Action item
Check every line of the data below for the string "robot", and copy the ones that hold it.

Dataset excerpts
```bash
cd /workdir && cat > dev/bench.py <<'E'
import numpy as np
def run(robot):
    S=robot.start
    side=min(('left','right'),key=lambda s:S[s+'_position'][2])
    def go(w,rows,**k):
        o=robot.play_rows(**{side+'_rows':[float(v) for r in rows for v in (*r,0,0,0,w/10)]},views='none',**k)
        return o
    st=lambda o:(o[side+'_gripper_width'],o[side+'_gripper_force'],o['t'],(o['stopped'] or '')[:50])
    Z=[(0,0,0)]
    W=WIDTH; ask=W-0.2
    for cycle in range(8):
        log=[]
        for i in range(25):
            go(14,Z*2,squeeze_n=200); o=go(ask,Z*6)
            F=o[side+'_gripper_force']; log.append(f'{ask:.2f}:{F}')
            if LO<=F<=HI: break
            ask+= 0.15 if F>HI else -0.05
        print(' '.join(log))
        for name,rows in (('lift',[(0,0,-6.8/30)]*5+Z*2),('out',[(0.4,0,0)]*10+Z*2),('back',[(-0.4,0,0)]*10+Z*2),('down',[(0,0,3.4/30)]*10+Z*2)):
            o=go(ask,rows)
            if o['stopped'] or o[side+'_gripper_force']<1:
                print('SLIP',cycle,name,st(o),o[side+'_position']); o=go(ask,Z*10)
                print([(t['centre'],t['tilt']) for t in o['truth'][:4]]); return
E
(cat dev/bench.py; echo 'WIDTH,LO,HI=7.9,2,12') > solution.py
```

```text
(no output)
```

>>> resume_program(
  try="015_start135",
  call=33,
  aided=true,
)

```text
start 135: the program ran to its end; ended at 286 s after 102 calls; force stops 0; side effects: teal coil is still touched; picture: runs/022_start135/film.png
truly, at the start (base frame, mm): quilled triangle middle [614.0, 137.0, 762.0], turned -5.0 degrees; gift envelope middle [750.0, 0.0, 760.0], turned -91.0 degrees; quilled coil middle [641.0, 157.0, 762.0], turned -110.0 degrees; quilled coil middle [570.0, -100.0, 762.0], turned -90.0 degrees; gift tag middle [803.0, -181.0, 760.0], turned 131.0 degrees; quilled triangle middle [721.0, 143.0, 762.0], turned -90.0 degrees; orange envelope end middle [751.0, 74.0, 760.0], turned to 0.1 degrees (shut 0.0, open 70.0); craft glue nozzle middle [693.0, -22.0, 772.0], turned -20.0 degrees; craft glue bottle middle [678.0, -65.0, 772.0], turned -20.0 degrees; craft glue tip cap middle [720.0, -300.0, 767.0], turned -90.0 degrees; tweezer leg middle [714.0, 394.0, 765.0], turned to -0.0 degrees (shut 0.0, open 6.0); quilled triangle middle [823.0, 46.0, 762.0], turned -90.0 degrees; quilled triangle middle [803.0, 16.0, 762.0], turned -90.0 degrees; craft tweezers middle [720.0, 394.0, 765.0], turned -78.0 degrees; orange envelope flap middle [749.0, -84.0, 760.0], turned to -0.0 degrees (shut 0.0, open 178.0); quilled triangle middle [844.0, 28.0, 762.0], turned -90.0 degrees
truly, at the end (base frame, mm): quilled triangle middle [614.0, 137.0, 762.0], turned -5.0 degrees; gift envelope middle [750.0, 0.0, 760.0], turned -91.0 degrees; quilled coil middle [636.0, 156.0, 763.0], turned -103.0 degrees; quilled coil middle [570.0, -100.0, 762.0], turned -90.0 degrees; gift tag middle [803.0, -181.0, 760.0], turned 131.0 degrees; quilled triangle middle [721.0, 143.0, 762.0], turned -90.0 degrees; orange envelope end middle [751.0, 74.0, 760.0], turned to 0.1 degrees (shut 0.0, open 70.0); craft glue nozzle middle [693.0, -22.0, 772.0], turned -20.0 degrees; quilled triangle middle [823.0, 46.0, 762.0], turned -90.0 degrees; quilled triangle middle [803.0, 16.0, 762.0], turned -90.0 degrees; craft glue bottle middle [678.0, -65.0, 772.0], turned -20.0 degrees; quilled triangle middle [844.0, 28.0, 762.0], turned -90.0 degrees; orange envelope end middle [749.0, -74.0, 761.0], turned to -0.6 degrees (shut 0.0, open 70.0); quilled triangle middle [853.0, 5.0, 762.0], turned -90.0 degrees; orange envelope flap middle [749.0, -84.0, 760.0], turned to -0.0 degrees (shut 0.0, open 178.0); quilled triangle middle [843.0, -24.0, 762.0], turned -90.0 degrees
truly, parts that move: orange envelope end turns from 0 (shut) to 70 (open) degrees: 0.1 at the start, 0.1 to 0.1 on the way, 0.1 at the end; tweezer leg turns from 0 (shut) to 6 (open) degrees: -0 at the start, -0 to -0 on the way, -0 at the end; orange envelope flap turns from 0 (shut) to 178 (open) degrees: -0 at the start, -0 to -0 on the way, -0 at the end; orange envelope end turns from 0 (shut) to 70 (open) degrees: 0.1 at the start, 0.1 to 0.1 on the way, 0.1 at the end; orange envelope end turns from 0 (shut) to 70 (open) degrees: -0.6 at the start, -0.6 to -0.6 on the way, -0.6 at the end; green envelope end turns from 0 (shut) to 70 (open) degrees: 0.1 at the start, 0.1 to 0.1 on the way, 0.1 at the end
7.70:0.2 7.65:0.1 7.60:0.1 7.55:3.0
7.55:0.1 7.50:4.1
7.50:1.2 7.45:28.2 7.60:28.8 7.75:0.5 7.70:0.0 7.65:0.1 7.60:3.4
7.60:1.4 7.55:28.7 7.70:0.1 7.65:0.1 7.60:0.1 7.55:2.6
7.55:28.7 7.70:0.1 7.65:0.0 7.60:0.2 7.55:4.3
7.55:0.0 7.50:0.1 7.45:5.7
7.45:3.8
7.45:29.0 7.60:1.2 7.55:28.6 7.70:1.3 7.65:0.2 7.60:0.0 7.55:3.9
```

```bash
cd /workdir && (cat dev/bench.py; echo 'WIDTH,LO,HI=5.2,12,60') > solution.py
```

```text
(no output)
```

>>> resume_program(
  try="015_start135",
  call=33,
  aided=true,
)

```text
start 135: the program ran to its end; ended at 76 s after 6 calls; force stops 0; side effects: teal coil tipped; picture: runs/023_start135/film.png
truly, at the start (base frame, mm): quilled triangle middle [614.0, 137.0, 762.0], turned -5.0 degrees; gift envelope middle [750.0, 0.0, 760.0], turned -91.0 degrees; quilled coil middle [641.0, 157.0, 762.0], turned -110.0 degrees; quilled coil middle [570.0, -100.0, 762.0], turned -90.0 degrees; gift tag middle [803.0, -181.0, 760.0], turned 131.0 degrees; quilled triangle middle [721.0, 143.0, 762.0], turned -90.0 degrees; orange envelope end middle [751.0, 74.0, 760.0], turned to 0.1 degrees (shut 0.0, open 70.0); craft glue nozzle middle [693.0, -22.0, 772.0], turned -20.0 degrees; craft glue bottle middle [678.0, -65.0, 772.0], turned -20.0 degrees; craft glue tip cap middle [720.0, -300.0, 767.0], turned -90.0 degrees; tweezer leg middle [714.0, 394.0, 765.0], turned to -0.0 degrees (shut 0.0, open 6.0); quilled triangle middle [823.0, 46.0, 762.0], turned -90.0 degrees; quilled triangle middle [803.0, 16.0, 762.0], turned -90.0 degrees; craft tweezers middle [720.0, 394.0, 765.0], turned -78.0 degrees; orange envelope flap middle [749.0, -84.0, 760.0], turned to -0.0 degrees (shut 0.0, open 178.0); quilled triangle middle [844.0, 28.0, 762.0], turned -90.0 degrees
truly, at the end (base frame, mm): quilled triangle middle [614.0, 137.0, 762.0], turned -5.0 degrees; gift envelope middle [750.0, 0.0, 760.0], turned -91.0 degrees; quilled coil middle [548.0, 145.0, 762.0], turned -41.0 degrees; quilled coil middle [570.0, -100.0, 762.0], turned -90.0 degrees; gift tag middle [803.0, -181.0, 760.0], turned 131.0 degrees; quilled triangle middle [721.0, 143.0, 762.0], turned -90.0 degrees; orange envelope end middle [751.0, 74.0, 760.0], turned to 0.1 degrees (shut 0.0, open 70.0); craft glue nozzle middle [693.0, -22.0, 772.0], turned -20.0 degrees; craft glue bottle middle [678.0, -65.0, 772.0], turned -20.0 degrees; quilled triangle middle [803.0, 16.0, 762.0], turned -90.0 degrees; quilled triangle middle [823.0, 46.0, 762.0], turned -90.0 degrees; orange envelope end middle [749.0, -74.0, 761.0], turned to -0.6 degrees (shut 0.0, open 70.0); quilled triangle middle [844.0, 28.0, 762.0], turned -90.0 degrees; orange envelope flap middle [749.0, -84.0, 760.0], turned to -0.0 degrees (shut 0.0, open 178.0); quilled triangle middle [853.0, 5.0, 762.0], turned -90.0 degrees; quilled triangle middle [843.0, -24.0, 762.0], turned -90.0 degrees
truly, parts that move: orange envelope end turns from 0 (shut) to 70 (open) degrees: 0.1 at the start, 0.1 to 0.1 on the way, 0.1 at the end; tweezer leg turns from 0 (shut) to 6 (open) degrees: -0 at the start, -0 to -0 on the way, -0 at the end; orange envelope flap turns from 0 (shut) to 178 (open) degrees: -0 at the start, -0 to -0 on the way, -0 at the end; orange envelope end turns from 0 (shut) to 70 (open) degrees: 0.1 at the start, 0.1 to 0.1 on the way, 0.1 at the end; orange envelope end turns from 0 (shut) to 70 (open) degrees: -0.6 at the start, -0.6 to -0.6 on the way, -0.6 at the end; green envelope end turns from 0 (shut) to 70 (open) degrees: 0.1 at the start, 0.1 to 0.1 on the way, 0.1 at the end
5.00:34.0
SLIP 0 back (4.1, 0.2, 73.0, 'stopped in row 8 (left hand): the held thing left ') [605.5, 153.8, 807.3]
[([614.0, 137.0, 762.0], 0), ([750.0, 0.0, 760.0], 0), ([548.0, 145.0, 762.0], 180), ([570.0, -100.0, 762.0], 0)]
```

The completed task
def run(robot):
    S=robot.start
        o=robot.play_rows(**{side+'_rows':[float(v) for r in rows for v in (*r,0,0,0,w/10)]},views='none',**k)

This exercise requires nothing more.